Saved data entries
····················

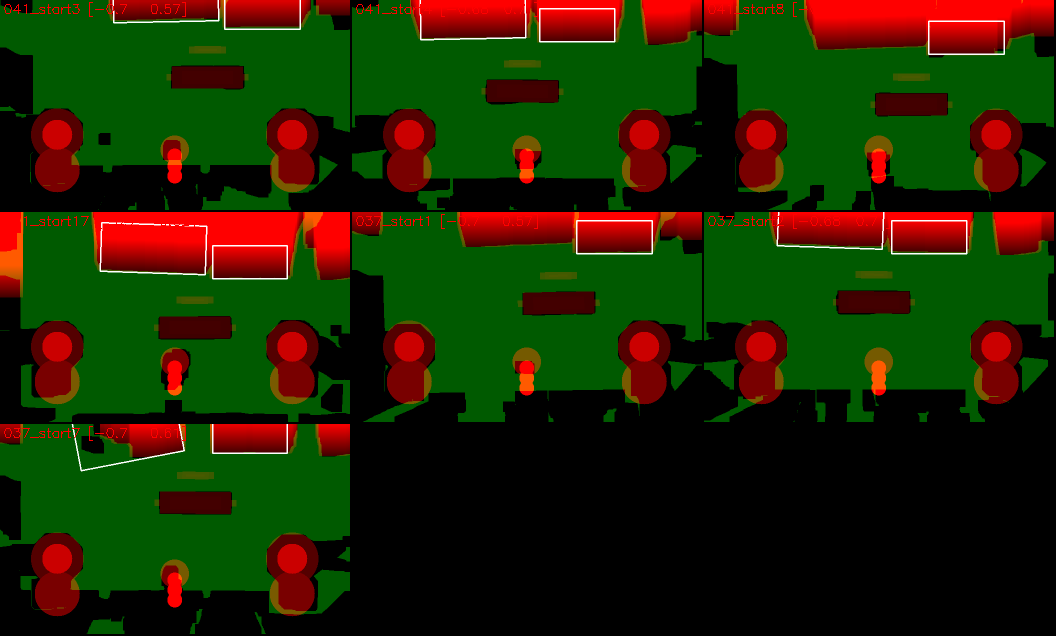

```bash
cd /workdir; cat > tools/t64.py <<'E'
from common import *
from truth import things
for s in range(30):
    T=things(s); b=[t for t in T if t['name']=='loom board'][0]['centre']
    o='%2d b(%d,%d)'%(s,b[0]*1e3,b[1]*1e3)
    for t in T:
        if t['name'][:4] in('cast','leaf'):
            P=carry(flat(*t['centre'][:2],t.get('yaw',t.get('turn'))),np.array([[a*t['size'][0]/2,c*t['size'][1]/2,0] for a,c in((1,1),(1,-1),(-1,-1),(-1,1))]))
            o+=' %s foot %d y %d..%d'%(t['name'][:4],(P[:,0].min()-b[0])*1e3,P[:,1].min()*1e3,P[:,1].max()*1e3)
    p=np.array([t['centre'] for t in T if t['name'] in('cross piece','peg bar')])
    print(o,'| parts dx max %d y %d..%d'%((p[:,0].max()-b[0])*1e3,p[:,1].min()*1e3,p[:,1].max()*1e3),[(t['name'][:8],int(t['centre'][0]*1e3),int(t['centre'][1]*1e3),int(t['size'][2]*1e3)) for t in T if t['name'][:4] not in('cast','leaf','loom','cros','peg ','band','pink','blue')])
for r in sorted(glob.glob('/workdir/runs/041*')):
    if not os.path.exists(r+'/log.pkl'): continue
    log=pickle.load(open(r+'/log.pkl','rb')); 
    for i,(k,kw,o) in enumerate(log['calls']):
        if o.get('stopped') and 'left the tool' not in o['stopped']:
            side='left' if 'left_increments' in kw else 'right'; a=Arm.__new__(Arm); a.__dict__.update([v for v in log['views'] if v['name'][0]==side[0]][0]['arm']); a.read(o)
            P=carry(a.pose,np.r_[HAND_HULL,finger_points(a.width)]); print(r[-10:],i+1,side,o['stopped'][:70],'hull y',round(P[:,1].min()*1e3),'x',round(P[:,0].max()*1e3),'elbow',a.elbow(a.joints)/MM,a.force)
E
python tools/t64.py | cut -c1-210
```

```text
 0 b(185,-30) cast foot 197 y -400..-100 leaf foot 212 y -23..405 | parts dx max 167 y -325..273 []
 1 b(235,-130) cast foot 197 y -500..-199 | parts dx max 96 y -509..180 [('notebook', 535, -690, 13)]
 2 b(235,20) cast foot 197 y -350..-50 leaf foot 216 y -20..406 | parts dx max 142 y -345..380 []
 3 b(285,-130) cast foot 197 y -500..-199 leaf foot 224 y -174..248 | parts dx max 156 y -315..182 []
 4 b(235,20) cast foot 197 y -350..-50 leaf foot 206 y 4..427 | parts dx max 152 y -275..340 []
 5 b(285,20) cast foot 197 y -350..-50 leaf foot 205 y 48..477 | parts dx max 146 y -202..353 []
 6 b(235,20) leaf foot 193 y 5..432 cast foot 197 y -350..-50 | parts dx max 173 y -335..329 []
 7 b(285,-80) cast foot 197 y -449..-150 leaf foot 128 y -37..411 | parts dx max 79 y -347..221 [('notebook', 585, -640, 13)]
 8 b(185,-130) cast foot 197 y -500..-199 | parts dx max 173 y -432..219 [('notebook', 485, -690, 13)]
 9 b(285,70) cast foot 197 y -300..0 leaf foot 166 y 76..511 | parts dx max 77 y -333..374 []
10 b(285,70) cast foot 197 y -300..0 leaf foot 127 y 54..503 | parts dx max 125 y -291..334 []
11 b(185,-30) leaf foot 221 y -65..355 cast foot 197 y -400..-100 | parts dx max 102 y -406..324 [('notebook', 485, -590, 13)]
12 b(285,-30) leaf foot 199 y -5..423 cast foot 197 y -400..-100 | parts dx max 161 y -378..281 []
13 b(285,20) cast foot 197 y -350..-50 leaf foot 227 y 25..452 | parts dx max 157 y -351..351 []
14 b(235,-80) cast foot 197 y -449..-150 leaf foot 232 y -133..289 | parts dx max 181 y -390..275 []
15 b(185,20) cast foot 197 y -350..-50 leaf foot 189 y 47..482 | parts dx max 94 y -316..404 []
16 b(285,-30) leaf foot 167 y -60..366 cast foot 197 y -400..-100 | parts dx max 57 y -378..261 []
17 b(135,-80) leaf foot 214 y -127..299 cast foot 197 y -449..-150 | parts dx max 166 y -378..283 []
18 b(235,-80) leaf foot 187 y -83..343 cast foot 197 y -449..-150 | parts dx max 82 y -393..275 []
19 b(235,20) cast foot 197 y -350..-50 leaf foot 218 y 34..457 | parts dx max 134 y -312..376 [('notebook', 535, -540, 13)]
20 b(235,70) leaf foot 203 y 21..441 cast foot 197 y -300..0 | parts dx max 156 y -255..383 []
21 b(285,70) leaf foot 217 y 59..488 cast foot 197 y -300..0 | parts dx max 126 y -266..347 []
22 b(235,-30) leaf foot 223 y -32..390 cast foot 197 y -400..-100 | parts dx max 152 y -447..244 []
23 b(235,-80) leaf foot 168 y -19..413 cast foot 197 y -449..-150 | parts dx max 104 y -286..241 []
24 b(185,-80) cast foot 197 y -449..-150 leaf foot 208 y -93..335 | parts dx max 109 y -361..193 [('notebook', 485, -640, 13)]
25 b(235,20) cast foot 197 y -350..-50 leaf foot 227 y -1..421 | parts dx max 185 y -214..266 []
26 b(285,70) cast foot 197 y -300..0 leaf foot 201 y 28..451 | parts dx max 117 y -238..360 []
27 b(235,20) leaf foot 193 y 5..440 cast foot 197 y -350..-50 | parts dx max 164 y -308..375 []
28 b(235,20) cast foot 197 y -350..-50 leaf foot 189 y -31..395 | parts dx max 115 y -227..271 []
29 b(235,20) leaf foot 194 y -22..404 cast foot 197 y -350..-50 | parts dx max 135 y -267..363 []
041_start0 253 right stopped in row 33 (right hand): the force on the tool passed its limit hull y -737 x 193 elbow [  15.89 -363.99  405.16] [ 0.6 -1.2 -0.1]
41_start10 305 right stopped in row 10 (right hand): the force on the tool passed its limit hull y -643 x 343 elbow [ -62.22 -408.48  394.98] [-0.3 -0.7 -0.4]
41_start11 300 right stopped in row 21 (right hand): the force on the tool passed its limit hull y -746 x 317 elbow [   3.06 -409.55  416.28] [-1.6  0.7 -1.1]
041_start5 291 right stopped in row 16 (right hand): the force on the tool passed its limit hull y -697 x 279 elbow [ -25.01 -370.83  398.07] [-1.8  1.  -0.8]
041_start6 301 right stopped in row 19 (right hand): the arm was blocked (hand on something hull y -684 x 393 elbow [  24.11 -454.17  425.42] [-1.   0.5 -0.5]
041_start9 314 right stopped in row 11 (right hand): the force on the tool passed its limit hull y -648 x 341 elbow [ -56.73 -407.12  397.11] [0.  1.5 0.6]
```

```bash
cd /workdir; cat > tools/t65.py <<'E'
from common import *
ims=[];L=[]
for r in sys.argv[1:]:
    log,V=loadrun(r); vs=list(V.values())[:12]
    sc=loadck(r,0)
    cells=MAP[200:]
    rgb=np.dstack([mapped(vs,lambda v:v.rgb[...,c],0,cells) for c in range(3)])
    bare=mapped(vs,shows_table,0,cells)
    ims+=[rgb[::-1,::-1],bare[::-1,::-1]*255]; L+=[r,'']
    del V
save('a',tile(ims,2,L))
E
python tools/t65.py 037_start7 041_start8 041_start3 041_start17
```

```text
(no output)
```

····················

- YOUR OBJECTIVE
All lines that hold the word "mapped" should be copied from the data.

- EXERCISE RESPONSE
    rgb=np.dstack([mapped(vs,lambda v:v.rgb[...,c],0,cells) for c in range(3)])
    bare=mapped(vs,shows_table,0,cells)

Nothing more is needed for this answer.